Of course, our EU membership has left us with some pieces of legislation that are not relevant to the UK. But while it is unnecessary for us to have restrictions on the movement of reindeer between Denmark and Sweden, their existence does no active harm to our economy. Farmers are not complaining about them hampering their work; transport companies are not unduly shackled by reindeer red tape. There is plenty of our own historic legislation that is long past its time: beware carrying a plank of wood on the streets of London unless you are about to load it onto a vehicle, as you would be falling foul of the Metropolitan Police Act 1839.

Redundant legislation should be removed from our over-weighty statute book but as the result of an ongoing process of scrutiny, not at the striking of a clock. In the months leading up to that witching hour, no one knows what regulations, if any, will be in place to govern so many aspects of our lives and trade. Could Singapore-on-Thames be just months away?


The Brexit zealots that now run the country will insist that this Bill is another vital step towards realising those “Benefits of Brexit” so elusive to the rest of us. Their casual approach to these crucial matters defies belief. When the then trade minister, Jacob Rees-Mogg, introduced the Bill in the Commons, he published “an authoritative catalogue of over 2,400 pieces of legislation spanning over 300 individual policy areas” that would be affected. “Some, perhaps dozens,” might be retained, he said. The uncertainty that vague comment created has only grown as the scale of the legislation involved has mushroomed. Yet the only amendments to this skeletal Bill passed in the Commons were those tabled by the government. 

The Lords, however, will not be so supine. Apart from taking issue with the basic logic and practicality of the Bill, it is the massive power grab by the executive which causes most concern. The Bill gives ministers sweeping powers to determine what, if anything, replaces the EU law being scrapped. Even the committed Brexit fan, former Tory MP Lord Hamilton of Epsom, takes issue with the way that parliament is side-lined. It amounted, he claimed, to saying: “We will bring undemocratic edicts from Europe and enhance the power of ministers and increase the power of the executive.” He concluded: “That is not what we are here for and not what we should be voting for.”

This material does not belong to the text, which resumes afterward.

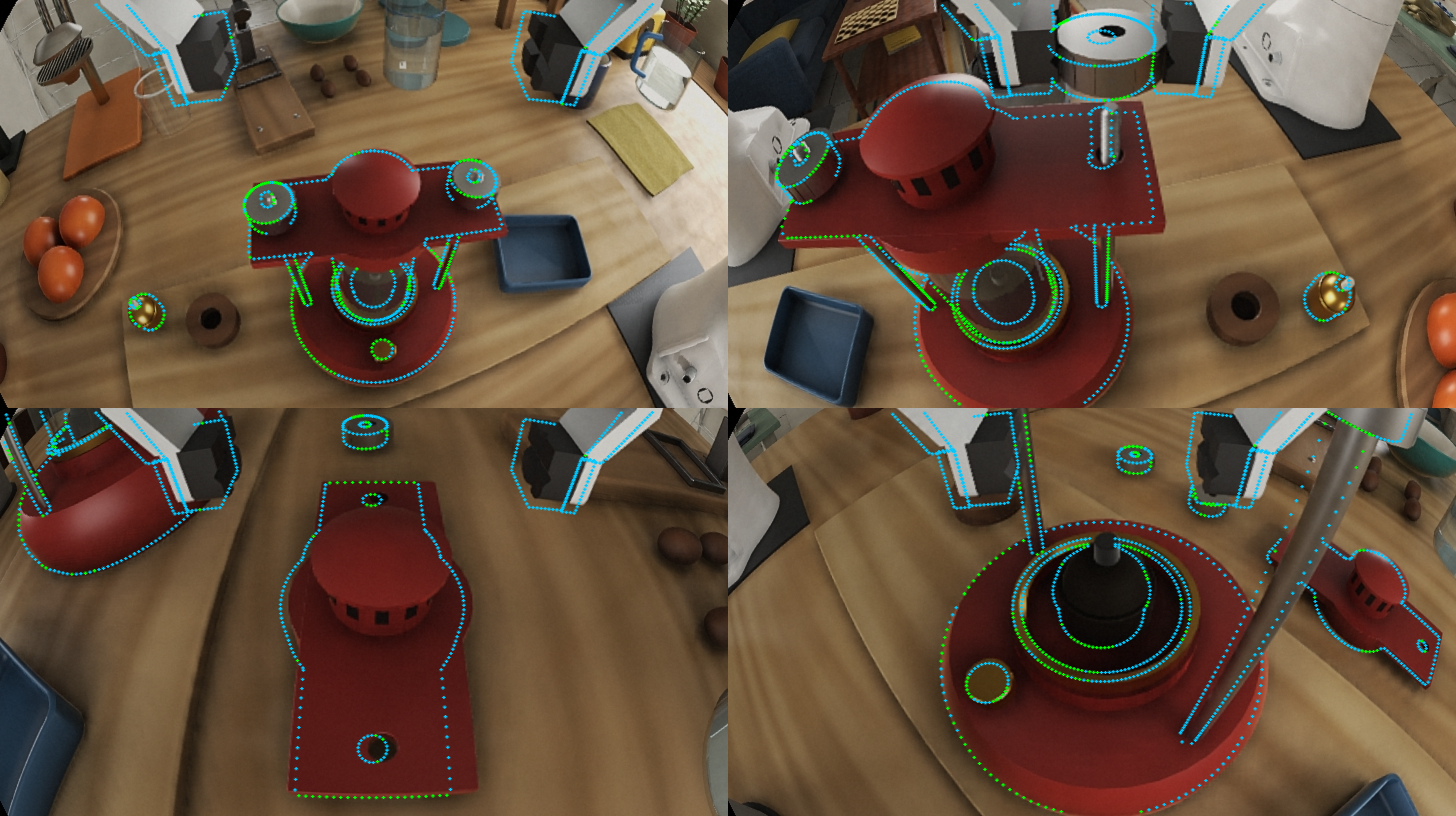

He is absolutely right but this negating of the concept of Parliamentary democracy is a major feature in much of the legislation that is being produced at the moment. The Strikes (Minimum Service) Bill is a typical example, giving power to ministers – and ministers alone – to determine crucial issues now at the heart of our employment laws. It even gives them the power to change Acts of Parliament which may not even now exist. 

The Northern Ireland Protocol Bill is another example of the dreadful democratic deficit now being enshrined in law, dangerous now but potentially even more dangerous under a future malign administration. This is now championed by the aforementioned Lord Frost, despite its purpose being to overturn the deal he negotiated and lauded so very recently. It was clear then that it was based on an untruth – that Brexit could be achieved without any border between Northern Ireland and the Republic – but because of their determination to “Get Brexit done” at any price, the government grabbed at Frost’s deal. 

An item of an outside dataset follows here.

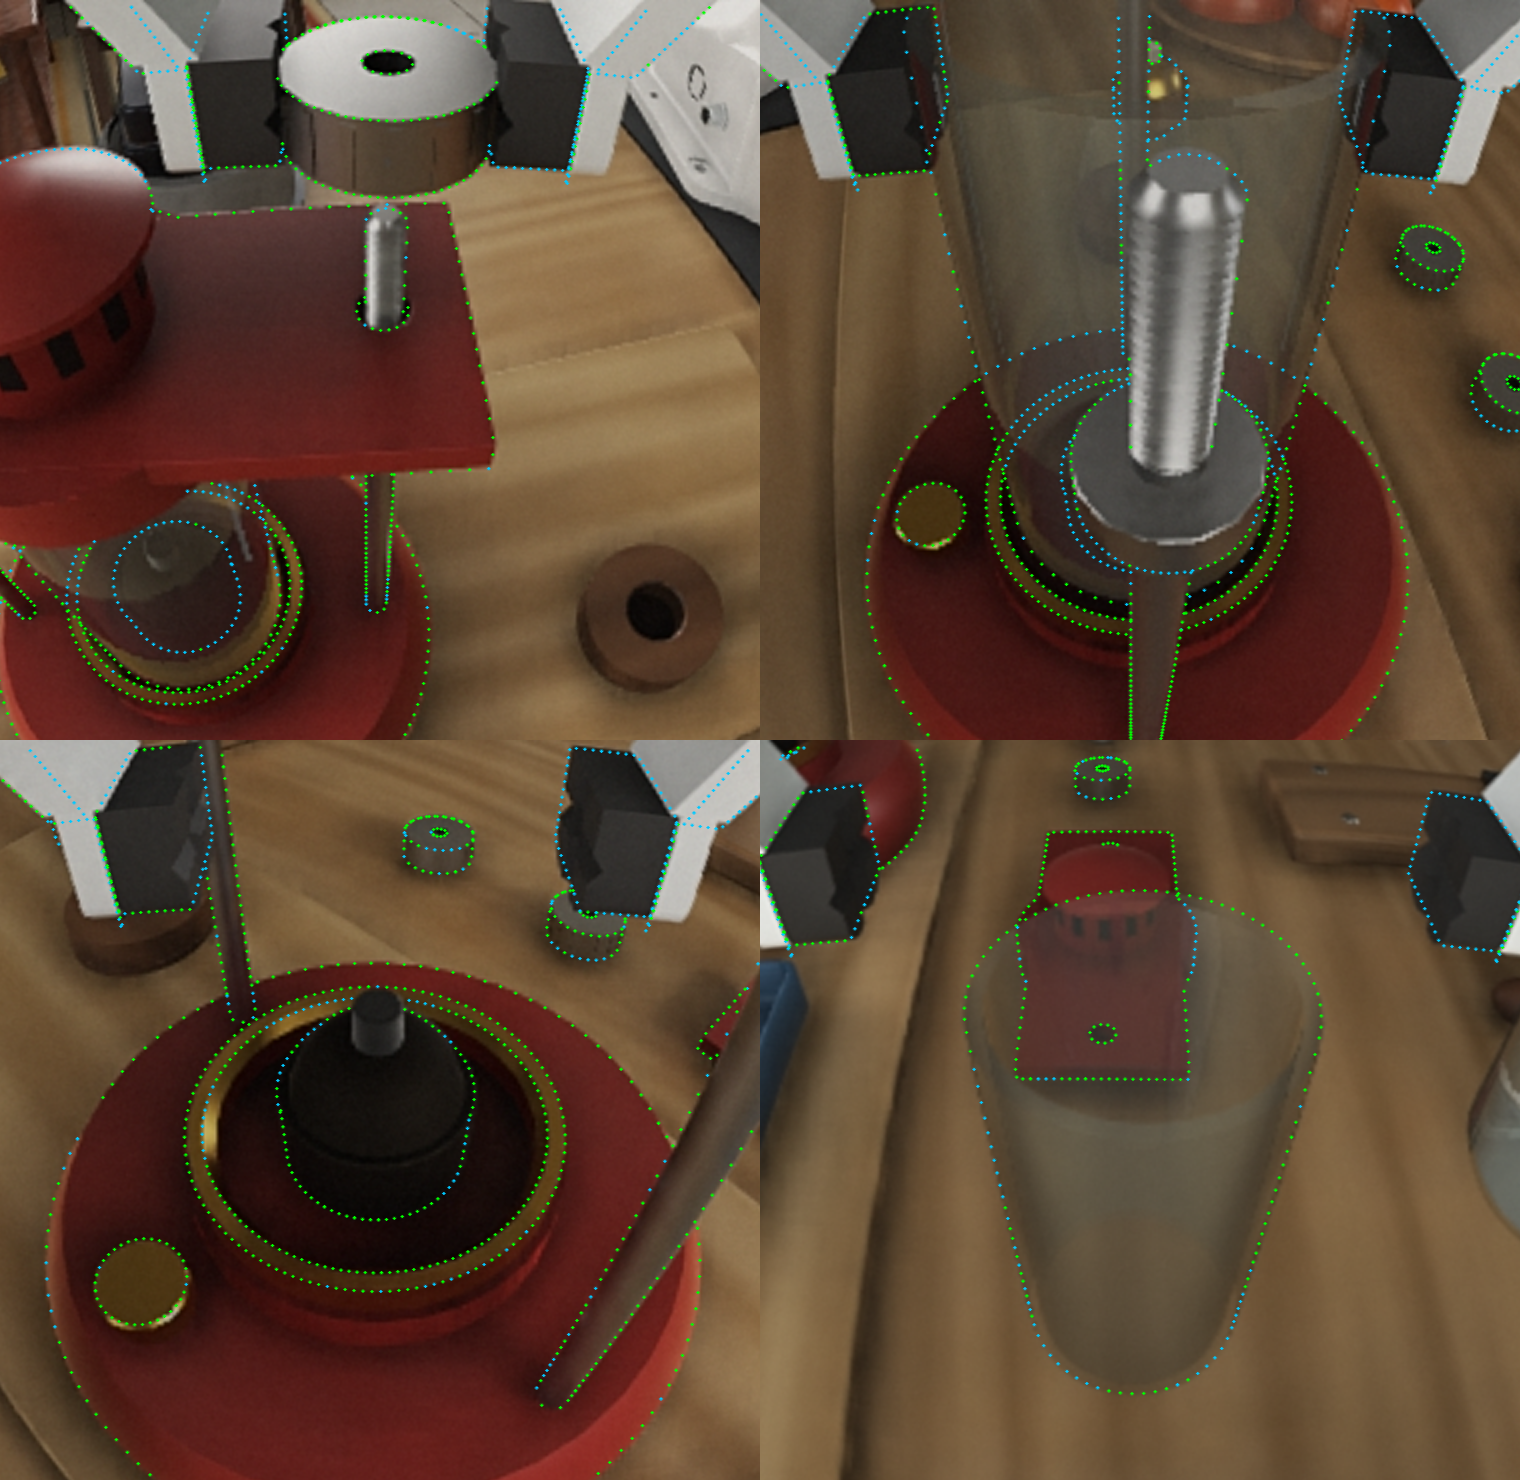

The inevitable is now happening and the Protocol’s flaws are exposed. So the government’s intention to renege on an international treaty is embodied in a piece of legislation which treats Parliament with contempt. Lord Judge, the former head of the judiciary, now Convenor of the Crossbench in the Lords, said of the Bill: “I keep hearing the words ‘democratic accountability’ and then I look at the Bill and I can’t find any.”

It isn’t there. The current incarnation of the Conservative Party has made clear that, whatever its talk about growing the economy, its real purpose is to appease the hard eurosceptic right and make it harder, if not impossible, for the UK to return to the heart of Europe, where it belongs. 

They need to be stopped as quickly as possible. Democratically, of course.